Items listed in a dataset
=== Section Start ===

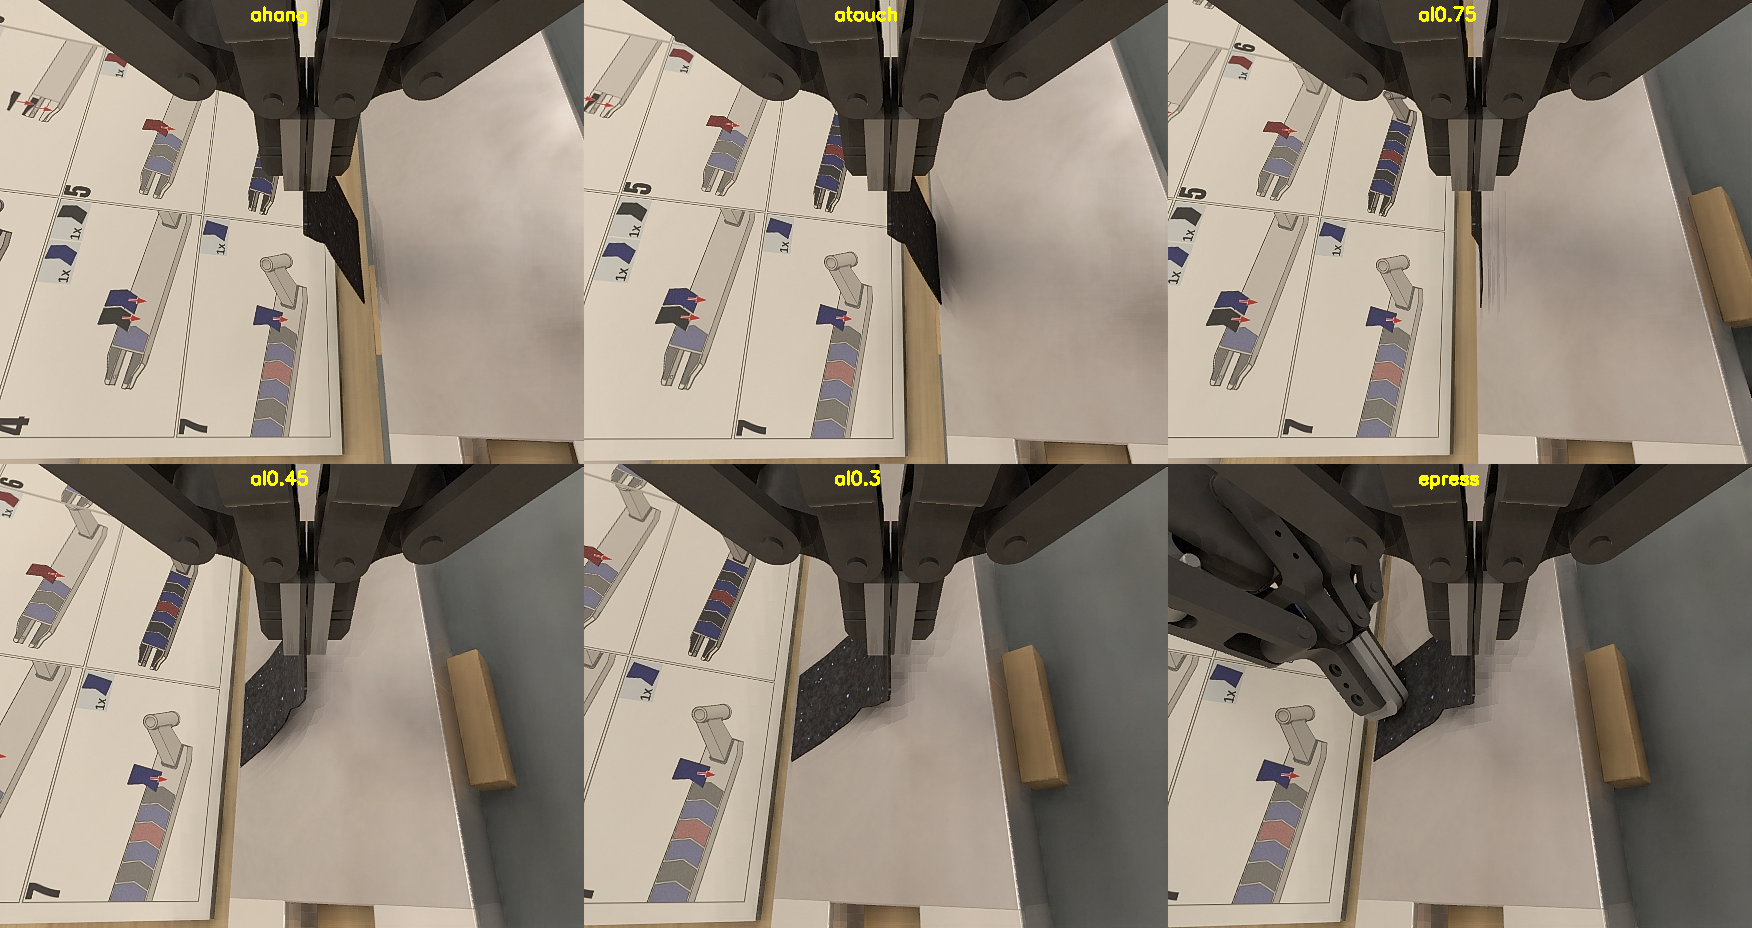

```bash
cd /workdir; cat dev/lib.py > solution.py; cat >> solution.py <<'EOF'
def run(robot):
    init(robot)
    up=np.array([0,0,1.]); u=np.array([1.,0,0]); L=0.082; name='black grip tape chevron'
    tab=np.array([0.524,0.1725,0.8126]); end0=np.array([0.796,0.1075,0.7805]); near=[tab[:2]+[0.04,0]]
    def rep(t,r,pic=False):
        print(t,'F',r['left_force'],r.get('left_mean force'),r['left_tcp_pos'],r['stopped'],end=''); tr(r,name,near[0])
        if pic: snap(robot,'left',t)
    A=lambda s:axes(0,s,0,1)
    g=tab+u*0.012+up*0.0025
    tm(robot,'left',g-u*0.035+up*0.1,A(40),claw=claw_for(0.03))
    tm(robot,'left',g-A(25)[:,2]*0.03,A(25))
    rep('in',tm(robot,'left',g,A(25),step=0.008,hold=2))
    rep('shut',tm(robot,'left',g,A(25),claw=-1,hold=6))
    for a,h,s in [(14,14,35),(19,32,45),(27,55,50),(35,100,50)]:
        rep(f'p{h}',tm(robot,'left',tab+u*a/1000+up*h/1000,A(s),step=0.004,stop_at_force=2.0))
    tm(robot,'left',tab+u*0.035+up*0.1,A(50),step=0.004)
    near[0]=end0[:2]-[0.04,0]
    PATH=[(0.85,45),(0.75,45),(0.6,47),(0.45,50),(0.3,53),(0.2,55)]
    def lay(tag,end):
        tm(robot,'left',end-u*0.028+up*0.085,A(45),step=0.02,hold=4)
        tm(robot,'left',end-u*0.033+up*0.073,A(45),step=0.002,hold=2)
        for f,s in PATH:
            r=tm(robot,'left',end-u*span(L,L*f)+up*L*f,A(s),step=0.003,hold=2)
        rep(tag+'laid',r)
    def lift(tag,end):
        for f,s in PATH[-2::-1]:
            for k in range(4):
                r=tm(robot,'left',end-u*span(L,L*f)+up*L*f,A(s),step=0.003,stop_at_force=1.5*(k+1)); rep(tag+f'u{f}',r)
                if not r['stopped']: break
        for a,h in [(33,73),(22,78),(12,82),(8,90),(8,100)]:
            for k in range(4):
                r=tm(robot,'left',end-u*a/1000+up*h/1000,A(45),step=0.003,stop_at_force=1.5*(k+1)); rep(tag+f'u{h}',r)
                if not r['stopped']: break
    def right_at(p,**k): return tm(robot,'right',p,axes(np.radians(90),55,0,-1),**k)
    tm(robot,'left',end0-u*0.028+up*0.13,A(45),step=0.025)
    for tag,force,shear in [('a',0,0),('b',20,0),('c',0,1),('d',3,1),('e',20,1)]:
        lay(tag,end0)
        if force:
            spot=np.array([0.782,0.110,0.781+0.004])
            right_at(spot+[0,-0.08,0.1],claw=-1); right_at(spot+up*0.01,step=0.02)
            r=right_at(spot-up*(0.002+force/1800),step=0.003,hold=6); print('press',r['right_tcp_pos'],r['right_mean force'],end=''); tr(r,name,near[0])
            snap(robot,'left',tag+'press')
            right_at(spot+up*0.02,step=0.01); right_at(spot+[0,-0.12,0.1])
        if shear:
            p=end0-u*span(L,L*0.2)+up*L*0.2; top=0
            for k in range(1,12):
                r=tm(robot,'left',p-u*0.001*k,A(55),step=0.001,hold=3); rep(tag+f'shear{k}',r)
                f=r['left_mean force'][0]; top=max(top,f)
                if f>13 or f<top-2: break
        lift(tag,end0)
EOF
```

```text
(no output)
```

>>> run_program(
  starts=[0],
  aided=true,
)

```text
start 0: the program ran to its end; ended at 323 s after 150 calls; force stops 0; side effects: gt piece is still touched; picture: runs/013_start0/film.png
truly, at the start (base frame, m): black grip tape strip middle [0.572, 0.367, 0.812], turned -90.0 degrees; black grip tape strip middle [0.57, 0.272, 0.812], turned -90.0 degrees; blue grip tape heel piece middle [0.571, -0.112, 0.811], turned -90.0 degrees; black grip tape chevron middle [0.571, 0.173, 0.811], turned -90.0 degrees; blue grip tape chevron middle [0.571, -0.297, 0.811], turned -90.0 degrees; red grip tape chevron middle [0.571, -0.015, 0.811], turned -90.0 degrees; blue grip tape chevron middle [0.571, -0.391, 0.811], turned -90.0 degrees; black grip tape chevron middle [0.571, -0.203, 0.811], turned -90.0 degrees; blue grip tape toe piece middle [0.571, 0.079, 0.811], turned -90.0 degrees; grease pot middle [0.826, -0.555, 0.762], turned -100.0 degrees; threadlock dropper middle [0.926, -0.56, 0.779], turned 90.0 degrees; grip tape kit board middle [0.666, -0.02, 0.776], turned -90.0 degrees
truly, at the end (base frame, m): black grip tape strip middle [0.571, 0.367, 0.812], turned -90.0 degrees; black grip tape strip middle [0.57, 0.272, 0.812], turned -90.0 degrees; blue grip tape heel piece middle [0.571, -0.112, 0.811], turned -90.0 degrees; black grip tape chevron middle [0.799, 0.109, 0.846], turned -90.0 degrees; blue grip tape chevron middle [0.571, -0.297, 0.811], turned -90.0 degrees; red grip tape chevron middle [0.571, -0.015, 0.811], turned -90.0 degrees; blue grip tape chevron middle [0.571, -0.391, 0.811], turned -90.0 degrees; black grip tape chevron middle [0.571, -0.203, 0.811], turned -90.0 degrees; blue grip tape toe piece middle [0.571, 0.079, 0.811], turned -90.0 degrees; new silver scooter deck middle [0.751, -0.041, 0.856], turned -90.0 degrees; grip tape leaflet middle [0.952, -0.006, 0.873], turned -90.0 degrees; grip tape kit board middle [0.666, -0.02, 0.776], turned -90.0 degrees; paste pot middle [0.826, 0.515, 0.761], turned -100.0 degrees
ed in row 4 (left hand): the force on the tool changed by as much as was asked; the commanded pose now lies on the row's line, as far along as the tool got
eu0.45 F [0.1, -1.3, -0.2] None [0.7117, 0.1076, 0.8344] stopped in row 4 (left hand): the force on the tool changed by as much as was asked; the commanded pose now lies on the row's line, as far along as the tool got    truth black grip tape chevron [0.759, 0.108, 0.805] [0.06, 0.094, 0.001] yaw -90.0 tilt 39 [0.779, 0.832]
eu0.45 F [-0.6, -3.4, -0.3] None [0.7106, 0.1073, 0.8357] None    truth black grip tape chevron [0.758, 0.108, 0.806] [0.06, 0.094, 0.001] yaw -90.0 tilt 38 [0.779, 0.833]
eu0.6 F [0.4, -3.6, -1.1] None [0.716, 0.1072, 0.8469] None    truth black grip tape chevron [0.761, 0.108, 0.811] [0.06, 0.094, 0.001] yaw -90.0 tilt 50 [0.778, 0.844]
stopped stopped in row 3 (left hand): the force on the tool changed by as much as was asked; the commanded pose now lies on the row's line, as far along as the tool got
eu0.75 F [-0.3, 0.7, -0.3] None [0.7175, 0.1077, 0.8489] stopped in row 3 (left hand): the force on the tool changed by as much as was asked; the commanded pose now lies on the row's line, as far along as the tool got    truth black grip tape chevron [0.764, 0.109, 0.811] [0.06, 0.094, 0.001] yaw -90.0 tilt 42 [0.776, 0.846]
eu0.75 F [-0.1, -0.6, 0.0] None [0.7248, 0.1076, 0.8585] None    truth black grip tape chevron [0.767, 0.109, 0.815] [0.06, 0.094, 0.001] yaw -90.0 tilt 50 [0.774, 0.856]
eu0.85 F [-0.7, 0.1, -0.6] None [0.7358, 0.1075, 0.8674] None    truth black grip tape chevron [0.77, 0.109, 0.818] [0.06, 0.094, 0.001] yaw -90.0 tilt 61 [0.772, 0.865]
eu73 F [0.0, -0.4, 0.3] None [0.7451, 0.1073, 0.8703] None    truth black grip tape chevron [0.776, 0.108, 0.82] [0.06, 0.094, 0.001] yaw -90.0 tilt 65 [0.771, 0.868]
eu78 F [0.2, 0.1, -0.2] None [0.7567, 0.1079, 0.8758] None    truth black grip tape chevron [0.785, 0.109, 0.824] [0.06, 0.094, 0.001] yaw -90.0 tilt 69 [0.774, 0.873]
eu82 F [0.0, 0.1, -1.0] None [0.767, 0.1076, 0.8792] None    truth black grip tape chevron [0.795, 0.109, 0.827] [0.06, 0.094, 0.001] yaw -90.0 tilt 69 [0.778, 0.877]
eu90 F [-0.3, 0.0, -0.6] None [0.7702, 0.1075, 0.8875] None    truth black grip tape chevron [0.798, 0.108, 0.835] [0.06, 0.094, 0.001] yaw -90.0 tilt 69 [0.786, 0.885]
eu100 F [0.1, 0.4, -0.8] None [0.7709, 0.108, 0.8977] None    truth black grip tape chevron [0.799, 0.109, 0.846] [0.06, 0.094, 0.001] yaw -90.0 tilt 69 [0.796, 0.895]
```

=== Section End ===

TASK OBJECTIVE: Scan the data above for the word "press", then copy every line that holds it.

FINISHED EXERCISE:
            r=right_at(spot-up*(0.002+force/1800),step=0.003,hold=6); print('press',r['right_tcp_pos'],r['right_mean force'],end=''); tr(r,name,near[0])
            snap(robot,'left',tag+'press')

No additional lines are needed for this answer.